Constitutional mismatch repair-deficiency (CMMR-D) – Biallelic mutations in mismatch repair genes (eg, MLH1, MSH2, MSH6, PMS2) cause the CMMR-D syndrome. Patients with CMMR-D are at risk for brain tumors in late childhood (primarily glioblastoma) and may have an NF1-like phenotype, with café-au-lait macules and axillary freckling [23,24]. (See "Lynch syndrome (hereditary nonpolyposis colorectal cancer): Clinical manifestations and diagnosis" and "Neurofibromatosis type 1 (NF1): Pathogenesis, clinical features, and diagnosis", section on 'Constitutional mismatch repair-deficiency syndrome'.)

Glioblastomas and other tumors associated with CMMR-D have a high mutational load compared with sporadic tumors, predicting that they may be responsive to immune checkpoint inhibition, and at least one case report describes a favorable response to nivolumab in two children with recurrent glioblastoma related to CMMR-D [25]. (See "Tissue-agnostic cancer therapy: DNA mismatch repair deficiency, tumor mutational burden, and response to immune checkpoint blockade in solid tumors".)

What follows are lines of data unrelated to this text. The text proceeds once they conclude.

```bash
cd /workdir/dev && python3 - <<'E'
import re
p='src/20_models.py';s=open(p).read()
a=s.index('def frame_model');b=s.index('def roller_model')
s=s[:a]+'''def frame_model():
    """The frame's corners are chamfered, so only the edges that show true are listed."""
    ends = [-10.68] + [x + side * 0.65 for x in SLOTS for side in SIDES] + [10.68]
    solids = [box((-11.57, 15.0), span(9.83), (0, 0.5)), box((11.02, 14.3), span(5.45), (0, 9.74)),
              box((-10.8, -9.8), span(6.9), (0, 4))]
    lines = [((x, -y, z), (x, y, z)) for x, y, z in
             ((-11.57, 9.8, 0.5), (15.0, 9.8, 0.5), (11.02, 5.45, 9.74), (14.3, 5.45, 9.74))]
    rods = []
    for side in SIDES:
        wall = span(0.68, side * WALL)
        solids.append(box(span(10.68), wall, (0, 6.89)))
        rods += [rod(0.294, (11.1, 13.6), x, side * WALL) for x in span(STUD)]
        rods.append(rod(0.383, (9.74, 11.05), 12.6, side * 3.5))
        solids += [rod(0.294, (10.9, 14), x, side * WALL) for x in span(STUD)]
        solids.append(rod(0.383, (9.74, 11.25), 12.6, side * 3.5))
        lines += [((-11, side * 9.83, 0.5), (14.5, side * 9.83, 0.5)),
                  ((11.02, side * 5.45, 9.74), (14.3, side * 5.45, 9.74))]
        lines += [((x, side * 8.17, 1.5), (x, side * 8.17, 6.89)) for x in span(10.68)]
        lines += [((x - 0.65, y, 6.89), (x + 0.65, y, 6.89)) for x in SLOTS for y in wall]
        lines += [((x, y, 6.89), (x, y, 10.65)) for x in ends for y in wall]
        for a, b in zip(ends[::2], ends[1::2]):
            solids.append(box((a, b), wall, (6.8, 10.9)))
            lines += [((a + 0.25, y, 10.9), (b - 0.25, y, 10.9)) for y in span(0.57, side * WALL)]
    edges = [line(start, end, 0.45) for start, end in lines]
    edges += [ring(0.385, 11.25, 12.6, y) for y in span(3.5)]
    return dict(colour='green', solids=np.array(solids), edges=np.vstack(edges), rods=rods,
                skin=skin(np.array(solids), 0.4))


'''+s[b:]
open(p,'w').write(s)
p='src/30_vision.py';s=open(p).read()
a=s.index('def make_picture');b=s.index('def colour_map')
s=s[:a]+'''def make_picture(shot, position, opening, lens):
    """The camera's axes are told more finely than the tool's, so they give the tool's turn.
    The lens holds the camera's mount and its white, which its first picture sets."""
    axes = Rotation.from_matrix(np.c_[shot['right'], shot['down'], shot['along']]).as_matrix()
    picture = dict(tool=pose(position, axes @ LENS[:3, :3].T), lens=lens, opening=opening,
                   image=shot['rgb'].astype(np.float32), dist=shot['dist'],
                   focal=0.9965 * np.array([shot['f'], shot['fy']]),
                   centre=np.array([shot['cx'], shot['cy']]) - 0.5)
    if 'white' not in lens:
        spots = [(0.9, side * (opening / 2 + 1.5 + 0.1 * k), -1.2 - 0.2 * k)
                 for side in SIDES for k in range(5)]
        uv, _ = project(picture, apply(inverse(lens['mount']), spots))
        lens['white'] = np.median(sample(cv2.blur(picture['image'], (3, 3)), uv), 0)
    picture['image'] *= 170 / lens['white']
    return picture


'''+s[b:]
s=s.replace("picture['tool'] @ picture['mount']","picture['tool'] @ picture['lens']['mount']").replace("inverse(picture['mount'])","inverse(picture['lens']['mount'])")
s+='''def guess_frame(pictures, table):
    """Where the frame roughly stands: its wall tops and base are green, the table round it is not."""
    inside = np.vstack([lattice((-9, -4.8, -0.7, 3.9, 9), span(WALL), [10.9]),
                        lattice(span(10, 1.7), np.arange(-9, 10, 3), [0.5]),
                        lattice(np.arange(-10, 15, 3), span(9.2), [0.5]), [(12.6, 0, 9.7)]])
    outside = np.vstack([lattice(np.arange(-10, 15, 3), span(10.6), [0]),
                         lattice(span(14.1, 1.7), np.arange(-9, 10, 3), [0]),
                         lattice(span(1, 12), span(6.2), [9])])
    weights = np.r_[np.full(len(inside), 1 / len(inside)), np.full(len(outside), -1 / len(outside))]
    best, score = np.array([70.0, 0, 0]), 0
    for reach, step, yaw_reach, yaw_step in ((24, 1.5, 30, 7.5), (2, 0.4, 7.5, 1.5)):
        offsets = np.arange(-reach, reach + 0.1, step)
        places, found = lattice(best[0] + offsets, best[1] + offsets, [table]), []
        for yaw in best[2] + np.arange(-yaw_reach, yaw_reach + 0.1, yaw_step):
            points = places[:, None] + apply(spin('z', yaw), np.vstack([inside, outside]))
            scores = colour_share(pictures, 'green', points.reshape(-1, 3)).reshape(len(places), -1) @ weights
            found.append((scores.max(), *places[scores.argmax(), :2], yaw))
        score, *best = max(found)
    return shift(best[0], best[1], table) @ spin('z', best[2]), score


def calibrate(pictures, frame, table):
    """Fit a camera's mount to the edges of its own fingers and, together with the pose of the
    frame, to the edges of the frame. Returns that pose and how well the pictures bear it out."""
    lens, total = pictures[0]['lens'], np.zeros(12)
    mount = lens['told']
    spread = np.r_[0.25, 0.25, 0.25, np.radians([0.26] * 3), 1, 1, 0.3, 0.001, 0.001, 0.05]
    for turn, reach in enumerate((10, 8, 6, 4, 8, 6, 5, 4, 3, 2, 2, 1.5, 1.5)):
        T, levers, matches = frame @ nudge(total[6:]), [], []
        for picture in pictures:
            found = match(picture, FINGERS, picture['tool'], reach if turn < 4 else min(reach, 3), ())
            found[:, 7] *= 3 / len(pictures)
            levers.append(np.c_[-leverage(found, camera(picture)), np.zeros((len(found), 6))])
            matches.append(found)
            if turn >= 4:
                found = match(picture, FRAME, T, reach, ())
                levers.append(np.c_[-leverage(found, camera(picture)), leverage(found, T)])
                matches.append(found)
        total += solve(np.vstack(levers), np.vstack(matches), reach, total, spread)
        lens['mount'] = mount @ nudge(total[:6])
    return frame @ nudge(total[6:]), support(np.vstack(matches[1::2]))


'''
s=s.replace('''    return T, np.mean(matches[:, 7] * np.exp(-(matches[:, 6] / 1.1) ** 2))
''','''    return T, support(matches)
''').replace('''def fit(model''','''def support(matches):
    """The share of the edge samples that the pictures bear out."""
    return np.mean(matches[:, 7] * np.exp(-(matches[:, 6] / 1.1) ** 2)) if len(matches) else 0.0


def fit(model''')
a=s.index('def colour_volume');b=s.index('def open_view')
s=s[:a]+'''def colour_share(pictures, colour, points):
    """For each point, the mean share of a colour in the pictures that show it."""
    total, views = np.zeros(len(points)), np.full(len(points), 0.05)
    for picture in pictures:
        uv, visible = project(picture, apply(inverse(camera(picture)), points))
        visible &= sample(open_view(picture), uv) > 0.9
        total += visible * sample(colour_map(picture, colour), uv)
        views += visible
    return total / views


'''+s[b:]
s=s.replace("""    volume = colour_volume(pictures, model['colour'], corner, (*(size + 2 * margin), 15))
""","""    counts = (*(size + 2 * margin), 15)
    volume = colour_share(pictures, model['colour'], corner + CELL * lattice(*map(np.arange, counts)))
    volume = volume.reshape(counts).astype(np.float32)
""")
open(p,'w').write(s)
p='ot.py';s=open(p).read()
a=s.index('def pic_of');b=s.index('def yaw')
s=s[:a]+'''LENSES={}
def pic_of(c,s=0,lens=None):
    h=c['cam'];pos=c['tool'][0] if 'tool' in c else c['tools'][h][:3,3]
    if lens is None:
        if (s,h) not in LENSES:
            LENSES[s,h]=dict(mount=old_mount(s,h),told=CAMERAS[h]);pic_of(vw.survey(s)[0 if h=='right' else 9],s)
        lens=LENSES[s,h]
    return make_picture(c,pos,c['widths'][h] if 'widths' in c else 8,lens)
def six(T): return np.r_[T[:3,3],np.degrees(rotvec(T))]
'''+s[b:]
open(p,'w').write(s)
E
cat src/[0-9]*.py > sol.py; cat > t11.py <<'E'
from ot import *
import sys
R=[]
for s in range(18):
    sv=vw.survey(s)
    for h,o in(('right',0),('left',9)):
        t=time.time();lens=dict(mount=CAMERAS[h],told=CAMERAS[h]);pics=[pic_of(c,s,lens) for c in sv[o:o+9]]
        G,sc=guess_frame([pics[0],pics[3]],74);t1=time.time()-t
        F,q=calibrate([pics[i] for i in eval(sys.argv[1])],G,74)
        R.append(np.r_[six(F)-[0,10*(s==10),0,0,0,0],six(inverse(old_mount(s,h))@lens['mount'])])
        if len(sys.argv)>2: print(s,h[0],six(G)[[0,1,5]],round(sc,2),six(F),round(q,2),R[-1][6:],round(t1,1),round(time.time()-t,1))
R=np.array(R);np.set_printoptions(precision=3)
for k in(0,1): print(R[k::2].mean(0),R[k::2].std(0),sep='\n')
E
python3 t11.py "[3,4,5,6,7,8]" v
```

Basal cell nevus syndrome — Persons with the basal cell nevus syndrome (Gorlin syndrome, nevoid basal cell cancer syndrome) have an increased risk of medulloblastoma. The syndrome is caused by germline mutations of the patched 1 (PTCH1) gene, a tumor suppressor gene. (See "Nevoid basal cell carcinoma syndrome (Gorlin syndrome)".)

OTHER GENETIC FACTORS

Familial glioma — The above inherited syndromes explain only a fraction of families with an aggregation of gliomas [26-28]. Little is known about the genetic factors underlying the apparent susceptibility to glioma in families without one of the recognized genetic syndromes. Shared environmental exposures may contribute to risk in some families as well.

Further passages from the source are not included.